- Born: 20 October 1841 Henrico County, Virginia
- Died: March 26, 1915 (aged 73–74) Rockville, Maryland, USA
- Known for: Society writer, Shakespeare scholar

= Matoaca Gay =

American writer and literary scholar

Matoaca Gay (1841 - 1915) was an American writer and literary scholar. She was born in Henrico County, Virginia to Edward S. Gay, and Catherine Tazewell Gay. Seventh in a direct line from Pocahontas Matoaka Rebecca Rolfe, for whom she was named, Matoaca was the eldest of six children.

She moved to Washington, D.C. in 1882, on the advice of her friend Sue Virginia Swearingen, the wife of Supreme Court Justice
Field.

==Society writer==
Matoaca Gay wrote a society column under the name of "Bric-a-Brac".

==Shakespearean scholar==

Matoaca Gay became interested in acting when she lived in Richmond, Virginia. She contacted noted Shakespearean actor Lawrence Barrett, who provided books, advice, and became a life-long friend.

Her long running private Shakespeare study group was made up of Washington society women. Among others:
- Josephine Ward Thomson
- Julia Peete Bate, wife of Senator William B. Bate
- Mary "Polly" Condit-Smith

The gatherings included lectures, group readings of the plays, and guest lectures from some of the leading Shakespearean actors of the time, including Lawrence Barrett and Edwin Booth.

By 1897 she was teaching Shakespeare at the Gunston Institute, a boarding and day school for girls in Washington D. C.

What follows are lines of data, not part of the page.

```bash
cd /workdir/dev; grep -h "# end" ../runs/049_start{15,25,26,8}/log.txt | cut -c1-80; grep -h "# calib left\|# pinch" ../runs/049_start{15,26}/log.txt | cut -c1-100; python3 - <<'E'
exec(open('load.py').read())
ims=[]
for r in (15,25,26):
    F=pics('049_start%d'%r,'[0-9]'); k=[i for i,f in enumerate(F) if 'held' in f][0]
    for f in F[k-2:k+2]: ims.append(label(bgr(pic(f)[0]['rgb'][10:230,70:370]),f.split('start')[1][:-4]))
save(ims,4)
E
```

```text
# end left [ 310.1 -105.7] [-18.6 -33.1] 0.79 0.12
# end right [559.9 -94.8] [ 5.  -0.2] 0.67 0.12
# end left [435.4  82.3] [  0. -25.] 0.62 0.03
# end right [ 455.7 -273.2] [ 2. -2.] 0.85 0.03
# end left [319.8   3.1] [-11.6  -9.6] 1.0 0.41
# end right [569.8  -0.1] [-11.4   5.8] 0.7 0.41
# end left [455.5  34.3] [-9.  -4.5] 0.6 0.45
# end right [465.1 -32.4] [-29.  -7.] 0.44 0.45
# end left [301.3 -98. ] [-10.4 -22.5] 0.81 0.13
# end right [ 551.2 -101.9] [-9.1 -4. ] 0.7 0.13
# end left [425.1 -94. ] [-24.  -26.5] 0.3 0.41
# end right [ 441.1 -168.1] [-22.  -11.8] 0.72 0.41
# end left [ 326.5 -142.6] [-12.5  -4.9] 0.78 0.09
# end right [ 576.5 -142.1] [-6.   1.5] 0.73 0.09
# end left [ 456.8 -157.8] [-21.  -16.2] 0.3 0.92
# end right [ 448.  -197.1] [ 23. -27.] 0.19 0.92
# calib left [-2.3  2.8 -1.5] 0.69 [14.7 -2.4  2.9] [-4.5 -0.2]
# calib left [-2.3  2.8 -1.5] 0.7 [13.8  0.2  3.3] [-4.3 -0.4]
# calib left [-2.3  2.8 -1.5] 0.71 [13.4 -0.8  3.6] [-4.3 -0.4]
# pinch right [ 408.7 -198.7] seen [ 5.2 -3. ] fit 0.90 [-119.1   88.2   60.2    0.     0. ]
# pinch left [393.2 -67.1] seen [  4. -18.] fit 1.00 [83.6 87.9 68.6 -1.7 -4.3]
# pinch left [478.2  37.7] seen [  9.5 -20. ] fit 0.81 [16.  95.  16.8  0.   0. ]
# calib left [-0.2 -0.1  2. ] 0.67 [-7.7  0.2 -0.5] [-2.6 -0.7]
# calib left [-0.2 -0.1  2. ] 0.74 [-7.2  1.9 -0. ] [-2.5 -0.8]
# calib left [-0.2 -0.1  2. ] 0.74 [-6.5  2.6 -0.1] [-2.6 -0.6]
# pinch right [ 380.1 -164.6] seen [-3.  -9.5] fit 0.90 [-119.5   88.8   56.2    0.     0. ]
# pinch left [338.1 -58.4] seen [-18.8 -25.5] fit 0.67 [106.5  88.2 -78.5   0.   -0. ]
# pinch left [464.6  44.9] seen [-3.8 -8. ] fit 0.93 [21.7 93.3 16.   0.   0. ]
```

In 1906, she was quoted as saying that she had "taught Shakespeare to everybody in the world except the Pope and the President!"

==Pocahontas Foundation==

Because of her relationship to Pocahontas, Matoaca Gay was made the honorary president of the Pocahontas Memorial Association. This group began collecting money in 1906, to build the Pocahontas Memorial in Jamestown.